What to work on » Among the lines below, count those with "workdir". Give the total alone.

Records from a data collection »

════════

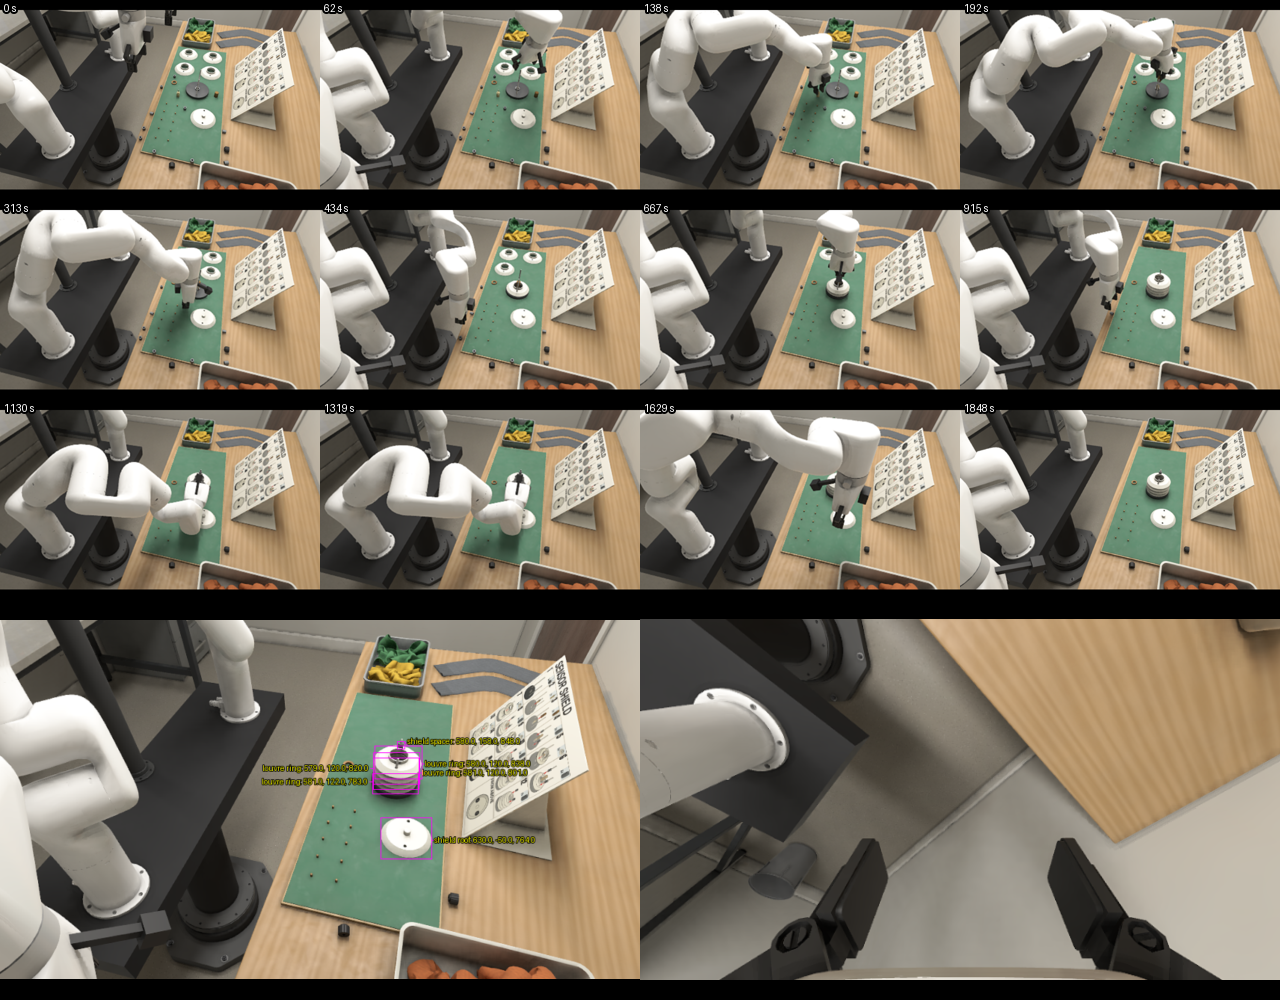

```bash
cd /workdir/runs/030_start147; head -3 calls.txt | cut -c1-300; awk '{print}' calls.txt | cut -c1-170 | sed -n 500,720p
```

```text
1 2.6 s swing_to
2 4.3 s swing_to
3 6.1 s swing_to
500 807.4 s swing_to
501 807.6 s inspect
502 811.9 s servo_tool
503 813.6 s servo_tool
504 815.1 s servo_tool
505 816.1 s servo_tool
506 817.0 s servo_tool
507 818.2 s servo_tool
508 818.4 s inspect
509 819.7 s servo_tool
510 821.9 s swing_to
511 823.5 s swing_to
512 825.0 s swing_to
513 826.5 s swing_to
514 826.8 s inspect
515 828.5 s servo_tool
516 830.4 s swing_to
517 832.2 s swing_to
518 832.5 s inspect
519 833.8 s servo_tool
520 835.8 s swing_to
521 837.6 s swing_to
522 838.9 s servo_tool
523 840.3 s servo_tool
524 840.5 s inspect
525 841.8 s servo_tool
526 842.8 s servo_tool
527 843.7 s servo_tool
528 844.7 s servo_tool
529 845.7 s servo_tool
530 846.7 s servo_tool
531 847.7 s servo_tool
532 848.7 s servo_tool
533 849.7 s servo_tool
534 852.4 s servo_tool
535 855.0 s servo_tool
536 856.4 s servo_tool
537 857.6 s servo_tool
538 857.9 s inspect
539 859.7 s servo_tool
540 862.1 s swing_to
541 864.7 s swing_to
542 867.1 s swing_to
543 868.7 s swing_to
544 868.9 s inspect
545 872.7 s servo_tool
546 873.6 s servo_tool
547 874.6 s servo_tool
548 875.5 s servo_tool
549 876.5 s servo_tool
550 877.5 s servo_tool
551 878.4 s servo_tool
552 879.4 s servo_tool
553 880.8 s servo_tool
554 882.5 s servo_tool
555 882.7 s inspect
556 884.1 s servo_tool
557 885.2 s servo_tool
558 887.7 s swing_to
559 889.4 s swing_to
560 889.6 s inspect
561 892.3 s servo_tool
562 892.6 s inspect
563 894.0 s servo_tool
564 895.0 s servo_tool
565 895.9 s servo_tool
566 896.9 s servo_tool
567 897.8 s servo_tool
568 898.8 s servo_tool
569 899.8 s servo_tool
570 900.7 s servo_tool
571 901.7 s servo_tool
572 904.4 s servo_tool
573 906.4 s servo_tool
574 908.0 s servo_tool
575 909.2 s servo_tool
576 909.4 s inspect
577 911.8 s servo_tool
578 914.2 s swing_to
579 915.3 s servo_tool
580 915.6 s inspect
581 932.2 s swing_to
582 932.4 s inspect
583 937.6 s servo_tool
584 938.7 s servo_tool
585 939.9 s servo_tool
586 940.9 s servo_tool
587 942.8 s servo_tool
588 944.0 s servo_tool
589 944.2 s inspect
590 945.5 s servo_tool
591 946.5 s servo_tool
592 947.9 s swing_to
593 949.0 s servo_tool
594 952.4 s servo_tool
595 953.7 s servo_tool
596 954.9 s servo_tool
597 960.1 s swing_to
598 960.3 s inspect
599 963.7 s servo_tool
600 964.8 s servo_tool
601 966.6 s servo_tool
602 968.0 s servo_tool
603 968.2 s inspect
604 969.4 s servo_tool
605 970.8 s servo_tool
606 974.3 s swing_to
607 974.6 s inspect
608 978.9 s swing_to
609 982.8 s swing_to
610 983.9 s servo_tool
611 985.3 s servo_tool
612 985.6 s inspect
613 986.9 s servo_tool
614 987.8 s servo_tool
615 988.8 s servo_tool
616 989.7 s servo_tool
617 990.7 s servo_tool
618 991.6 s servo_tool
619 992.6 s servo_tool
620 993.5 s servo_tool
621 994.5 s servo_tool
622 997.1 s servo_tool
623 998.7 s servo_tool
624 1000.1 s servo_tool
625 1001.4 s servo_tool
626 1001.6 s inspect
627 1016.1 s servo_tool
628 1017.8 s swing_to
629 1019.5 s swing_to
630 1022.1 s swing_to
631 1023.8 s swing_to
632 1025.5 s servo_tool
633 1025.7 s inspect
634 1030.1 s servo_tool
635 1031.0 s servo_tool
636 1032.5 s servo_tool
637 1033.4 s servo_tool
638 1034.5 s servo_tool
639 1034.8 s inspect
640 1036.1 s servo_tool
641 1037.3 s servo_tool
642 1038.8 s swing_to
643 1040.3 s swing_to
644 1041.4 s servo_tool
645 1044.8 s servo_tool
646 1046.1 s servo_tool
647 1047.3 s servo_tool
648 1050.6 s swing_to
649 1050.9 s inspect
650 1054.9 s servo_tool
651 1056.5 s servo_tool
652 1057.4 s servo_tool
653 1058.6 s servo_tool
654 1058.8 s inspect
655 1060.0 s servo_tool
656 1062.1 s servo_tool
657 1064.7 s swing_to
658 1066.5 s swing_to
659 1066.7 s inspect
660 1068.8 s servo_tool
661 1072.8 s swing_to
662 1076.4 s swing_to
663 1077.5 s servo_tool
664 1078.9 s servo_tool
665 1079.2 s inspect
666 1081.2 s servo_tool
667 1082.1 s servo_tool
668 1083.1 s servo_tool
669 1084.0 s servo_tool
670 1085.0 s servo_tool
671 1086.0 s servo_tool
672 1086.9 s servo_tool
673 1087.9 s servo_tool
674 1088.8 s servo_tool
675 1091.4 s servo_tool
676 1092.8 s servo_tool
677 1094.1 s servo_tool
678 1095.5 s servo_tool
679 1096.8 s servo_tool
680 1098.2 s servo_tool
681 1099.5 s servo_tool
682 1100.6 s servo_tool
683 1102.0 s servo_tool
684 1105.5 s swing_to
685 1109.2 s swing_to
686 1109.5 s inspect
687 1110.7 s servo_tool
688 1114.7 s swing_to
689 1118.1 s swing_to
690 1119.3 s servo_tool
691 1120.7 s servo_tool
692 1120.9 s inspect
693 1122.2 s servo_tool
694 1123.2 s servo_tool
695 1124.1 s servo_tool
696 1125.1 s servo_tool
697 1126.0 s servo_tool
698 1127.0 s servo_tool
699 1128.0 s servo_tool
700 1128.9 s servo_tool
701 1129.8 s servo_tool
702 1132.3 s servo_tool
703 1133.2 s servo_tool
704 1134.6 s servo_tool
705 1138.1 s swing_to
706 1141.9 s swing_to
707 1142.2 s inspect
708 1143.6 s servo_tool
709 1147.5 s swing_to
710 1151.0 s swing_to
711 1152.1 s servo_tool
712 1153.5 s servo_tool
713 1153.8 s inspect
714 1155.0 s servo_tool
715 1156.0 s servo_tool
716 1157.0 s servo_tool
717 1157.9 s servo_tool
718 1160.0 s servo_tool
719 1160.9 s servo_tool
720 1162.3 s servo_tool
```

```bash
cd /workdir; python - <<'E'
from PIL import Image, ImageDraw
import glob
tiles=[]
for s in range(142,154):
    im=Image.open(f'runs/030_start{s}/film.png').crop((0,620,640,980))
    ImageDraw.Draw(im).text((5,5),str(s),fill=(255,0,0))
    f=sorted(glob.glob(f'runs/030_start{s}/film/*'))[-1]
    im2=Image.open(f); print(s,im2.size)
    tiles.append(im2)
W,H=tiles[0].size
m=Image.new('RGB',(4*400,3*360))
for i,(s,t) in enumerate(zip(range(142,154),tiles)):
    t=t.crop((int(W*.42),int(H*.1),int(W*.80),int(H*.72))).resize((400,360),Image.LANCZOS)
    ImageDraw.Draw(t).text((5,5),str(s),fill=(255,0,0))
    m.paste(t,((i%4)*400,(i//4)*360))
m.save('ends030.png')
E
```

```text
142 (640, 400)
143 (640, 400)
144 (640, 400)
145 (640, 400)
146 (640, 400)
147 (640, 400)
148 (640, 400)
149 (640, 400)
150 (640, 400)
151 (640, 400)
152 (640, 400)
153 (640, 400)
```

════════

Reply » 2